Have you ever zipped along on a high-speed "bullet" train - perhaps the Shinkansen in Japan or the TGV in France? If so, you know that at 200 - 300+ miles per hour the scenery passes by in a blur.

Now, high-speed travel is one thing but high-speed presenting is quite another. Under pressure, many people use a rapid-fire speech pattern that leaves listeners confused and overwhelmed. Words go by in a blur, limiting their ability to fully sink in.

What if you have a tendency to talk too fast or in choppy, hesitant phrases?
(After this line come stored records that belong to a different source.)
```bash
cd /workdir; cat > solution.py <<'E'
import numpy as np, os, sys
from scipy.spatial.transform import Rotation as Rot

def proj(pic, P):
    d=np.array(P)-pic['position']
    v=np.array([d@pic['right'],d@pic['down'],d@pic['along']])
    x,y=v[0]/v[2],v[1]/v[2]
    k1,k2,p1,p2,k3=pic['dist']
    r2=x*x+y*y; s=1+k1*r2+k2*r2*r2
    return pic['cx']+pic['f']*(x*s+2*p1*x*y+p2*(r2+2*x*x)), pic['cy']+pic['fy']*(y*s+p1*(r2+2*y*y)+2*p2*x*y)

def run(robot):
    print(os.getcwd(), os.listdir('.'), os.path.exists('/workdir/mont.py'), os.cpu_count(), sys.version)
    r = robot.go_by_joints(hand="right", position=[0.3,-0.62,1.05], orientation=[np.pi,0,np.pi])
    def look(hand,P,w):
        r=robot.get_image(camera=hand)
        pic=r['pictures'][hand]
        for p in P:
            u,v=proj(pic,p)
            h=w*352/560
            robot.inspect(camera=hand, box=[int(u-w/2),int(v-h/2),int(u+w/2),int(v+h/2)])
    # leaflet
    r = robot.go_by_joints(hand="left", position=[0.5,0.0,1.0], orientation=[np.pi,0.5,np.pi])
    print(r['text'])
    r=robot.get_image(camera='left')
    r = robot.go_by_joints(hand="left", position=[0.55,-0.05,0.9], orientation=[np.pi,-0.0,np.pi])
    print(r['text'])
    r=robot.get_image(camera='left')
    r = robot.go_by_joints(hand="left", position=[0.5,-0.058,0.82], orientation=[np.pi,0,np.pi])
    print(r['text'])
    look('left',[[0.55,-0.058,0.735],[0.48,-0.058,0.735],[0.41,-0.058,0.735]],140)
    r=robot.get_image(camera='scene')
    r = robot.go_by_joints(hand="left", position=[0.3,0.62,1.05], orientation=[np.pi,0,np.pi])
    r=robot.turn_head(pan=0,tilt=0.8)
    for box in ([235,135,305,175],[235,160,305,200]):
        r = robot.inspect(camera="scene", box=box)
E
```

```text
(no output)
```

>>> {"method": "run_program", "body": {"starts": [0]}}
To speak with more resonance, variety, warmth and vitality, try P.B.S. or Pause ~ Breathe ~ Speak

WHEN – During a presentation, of course, but also in everyday situations such as meetings, phone calls, WebEx and one-on-ones.

TIP – Take a deep breath before entering a meeting room, standing up to speak or starting to dial the phone. Let yourself relax, focus and think.

What to DO & HOW to DO IT

Pause

  • Stop at the ends of sentences/phrases

  • Look people in the eye

  • Let your material be absorbed

Breathe

  • If seated, lean back and settle down

  • If standing, take a second or two to unwind

  • Draw air deep into the diaphragm* and exhale completely

Speak

  • Enunciate clearly

  • Speak confidently and succinctly

  • Avoid filler words, slurring or mumbling

Like any new skill, P.B.S. takes a bit of concentration and practice to master. It's important,

however, because your voice can either convey confidence and authority or fear, impatience,

hesitation and tension. To develop a more resonant, interesting voice listen to your own voice mail

messages, stick a reminder on your laptop or enlist a trusted colleague to tell you to s.l.o.w. d.o.w.n.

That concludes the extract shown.